Dia juga menyebut bahwa pihaknya telah menyiapkan sanksi bagi ASN yang tidak disiplin ketika menjalani sistem kerja yang ditentukan.

“Kalau tidak berada di lokasi yang ditentukan, otomatis ada pengurangan tunjangan kinerja,” katanya.

Menurut dia, langkah tersebut juga untuk mengantisipasi potensi penurunan disiplin ASN, terutama saat pelaksanaan WFH yang berdekatan dengan hari libur panjang.

Pada kesempatan itu, Pemkab Bandung juga menyebut akan tetap membatasi pelaksanaan WFH, khususnya bagi ASN yang bertugas di lini pelayanan langsung agar tidak mengganggu pelayanan publik.

“Terkait WFH, kita sudah buatkan surat dan mengikuti edaran dari Kementerian Dalam Negeri, yaitu dilaksanakan setiap hari Jumat,” ujarnya.
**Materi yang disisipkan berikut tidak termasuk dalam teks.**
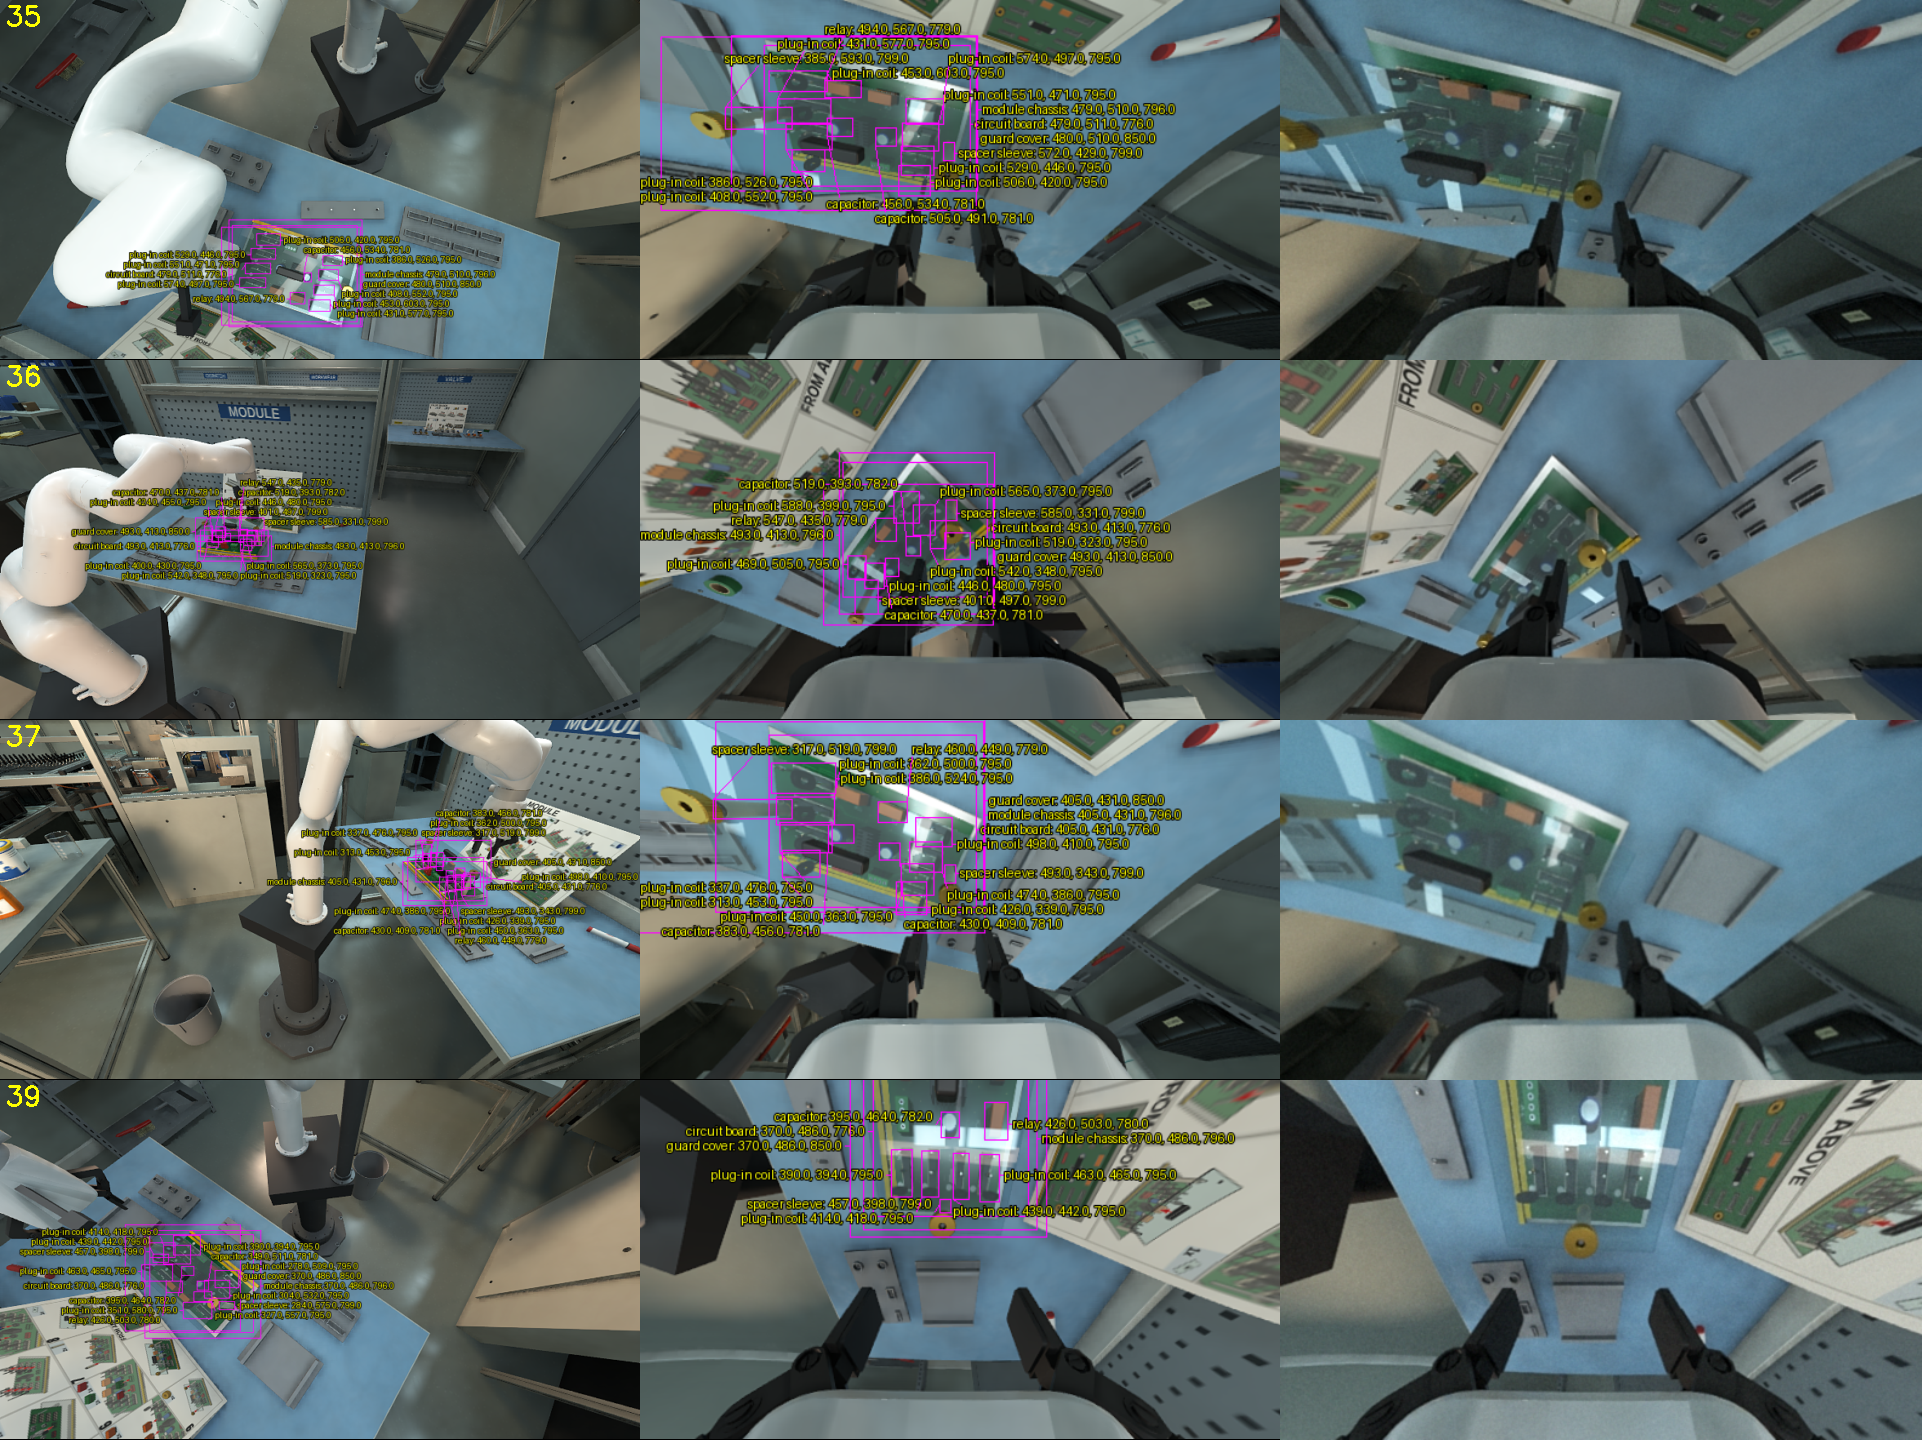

Ia menambahkan bahwa pengaturan teknis jumlah ASN yang menjalankan WFH diserahkan kepada masing-masing kepala organisasi perangkat daerah (OPD) dengan tetap mengedepankan efisiensi dan kinerja.

“Silakan kepala OPD mengatur dan melaporkan pelaksanaannya,” kata Dadang.

Bupati juga menegaskan bahwa pengawasan berbasis teknologi ini diharapkan dapat meningkatkan akuntabilitas serta profesionalisme ASN, sekaligus memastikan pelayanan kepada masyarakat tetap berjalan optimal meskipun sebagian pegawai menjalankan sistem kerja dari rumah.